KPJ Healthcare Berhad (KPJ)’s 1H23 net profit of RM98.8mn was in line with ours but above consensus expectations accounting for 50.0% and 68.2% of full year forecast respectively. Net profit rose by >100% YoY to RM98.8mn thanks to better performance from the Malaysian segment which supported by improved hospital activities. Malaysia operation recorded higher BOR of 66% in 1H23 (vs 53% in 1H22) fuelled by an increase in inpatient days to 405,089 days as opposed to 307,891 days recorded in 1HFY22. Going ahead, we anticipate a steady KPJ’s outlook to be driven by (i) rising healthcare expenditure in Malaysia, (ii) higher health insurance ownership, (iii) recovery in bed occupancy rate and (iv) recovery in number of inpatients and outpatients. We raised our TP to RM1.43 (from RM1.36 previously) as we roll forward our valuation base year to FY24F (from FY23F). Our valuation is derived based on SOP valuation with a WACC of 8.1% and a long-term growth of 1.5%.
- Within expectations. 1H23 net profit of RM98.8mn (YoY: +>100%) was in line with ours but above consensus expectations accounting for 50.0% and 68.2% of full year forecast respectively.
- Dividend. The group declared second interim dividend of 0.65 sen in 2Q23, bringing cumulative 1H23 DPS to 1.25sen (vs 0.45sen in 1HFY22). We estimate a total FY23 DPS of 2.4 sen, translating into a yield of 2.1%.
- QoQ. KPJ’s 2Q23 revenue was down by 3.6% QoQ attributable to lower patient visits (by 7% QoQ) and lower beds occupancy rate (BOR) to 63% (from 70% in 1Q23). In tandem, its net profit decreased by 9.5% QoQ.

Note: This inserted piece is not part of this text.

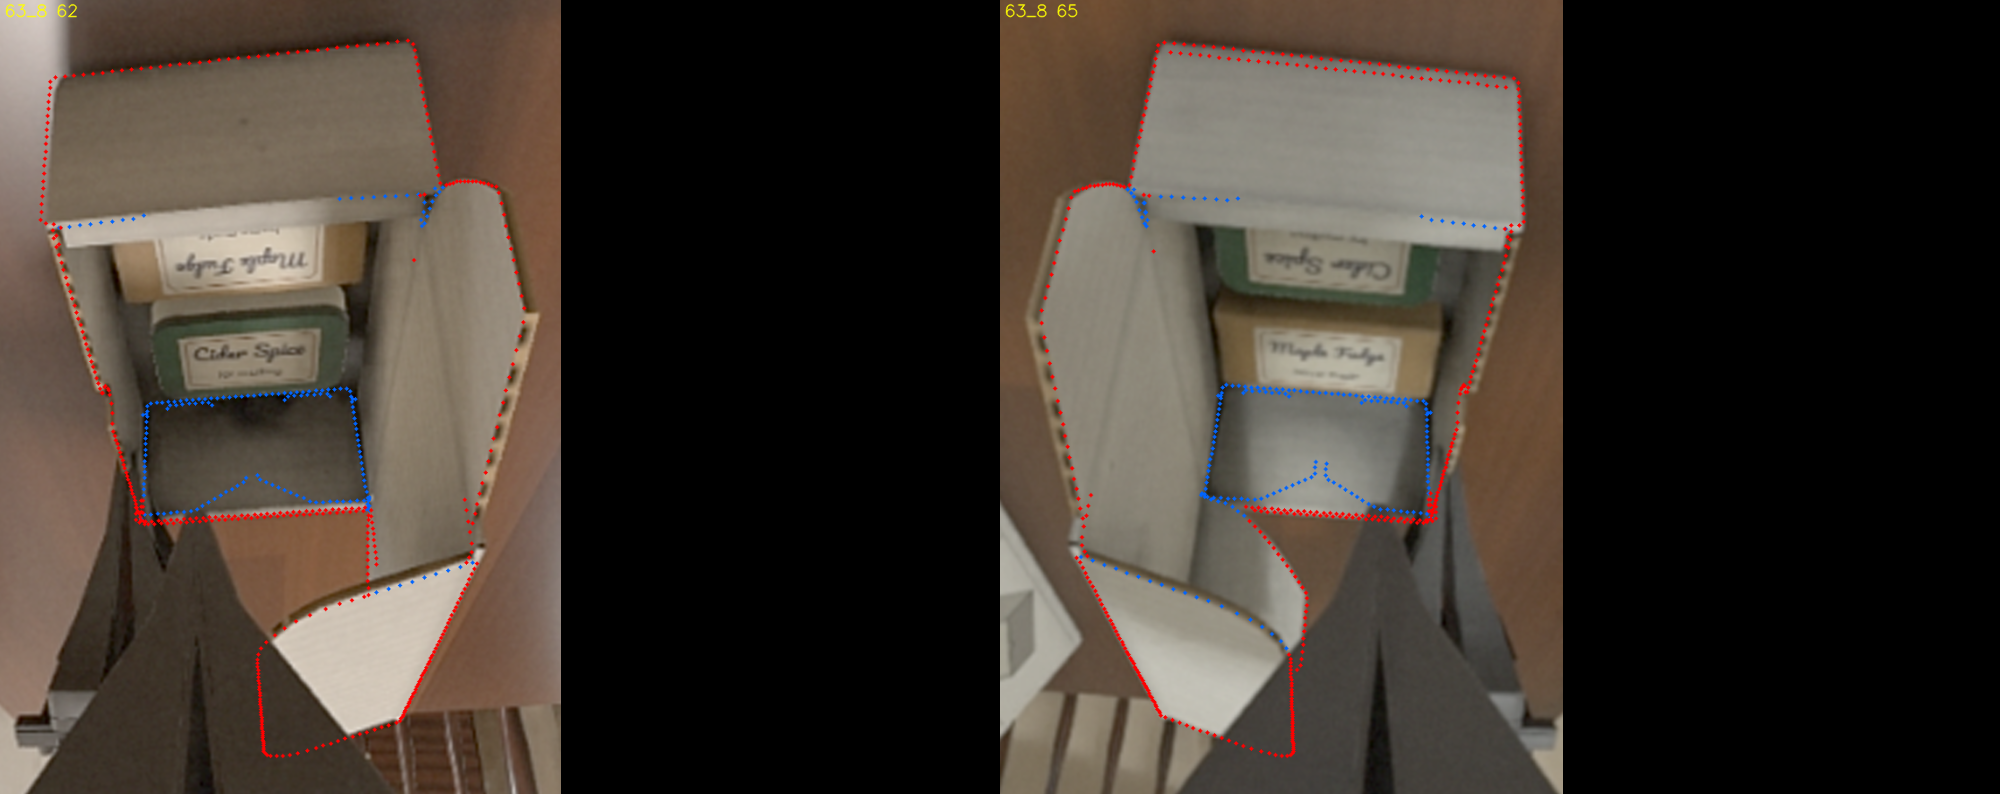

- YTD. Top-line and bottom-line increased by 29.2% YoY and +>100% YoY respectively, boosted by better performance from the Malaysian segment, supported by improved hospital activities. Total inpatient in 1H23 was up by 25.1% to 165,660 patients (from 132,422 in 1Q22). Malaysia operation recorded higher BOR of 66% in 1H23 (from 53% in 1QFY22) fuelled by an increase in inpatient days to 405,089 days as opposed to 307,891 days recorded in 1HFY22.
- Outlook. KPJ’s steady outlook will be continue to be driven by (i) rising healthcare expenditure in Malaysia, (ii) higher health insurance ownership, (iii) recovery in bed occupancy rate, (vi) recovery in number of inpatients & outpatients and (v) increasing trend of health tourists. Downside risks to our call include; (i) currency volatility which may impact medical tourism, (ii) unfavourable regulatory changes as healthcare industry in Malaysia is highly regulated, and (iii) sudden surge in operating costs and (iv) lower-than-expected number of patients.
- Our call. We raised our TP to RM1.43 (from RM1.36 previously) as we roll forward our valuation base year to FY24F (from FY23F). Our valuation is derived based on sum-of-part (SOP) valuation with a WACC of 8.1% and a long-term growth of 1.5%. Maintain a BUY call.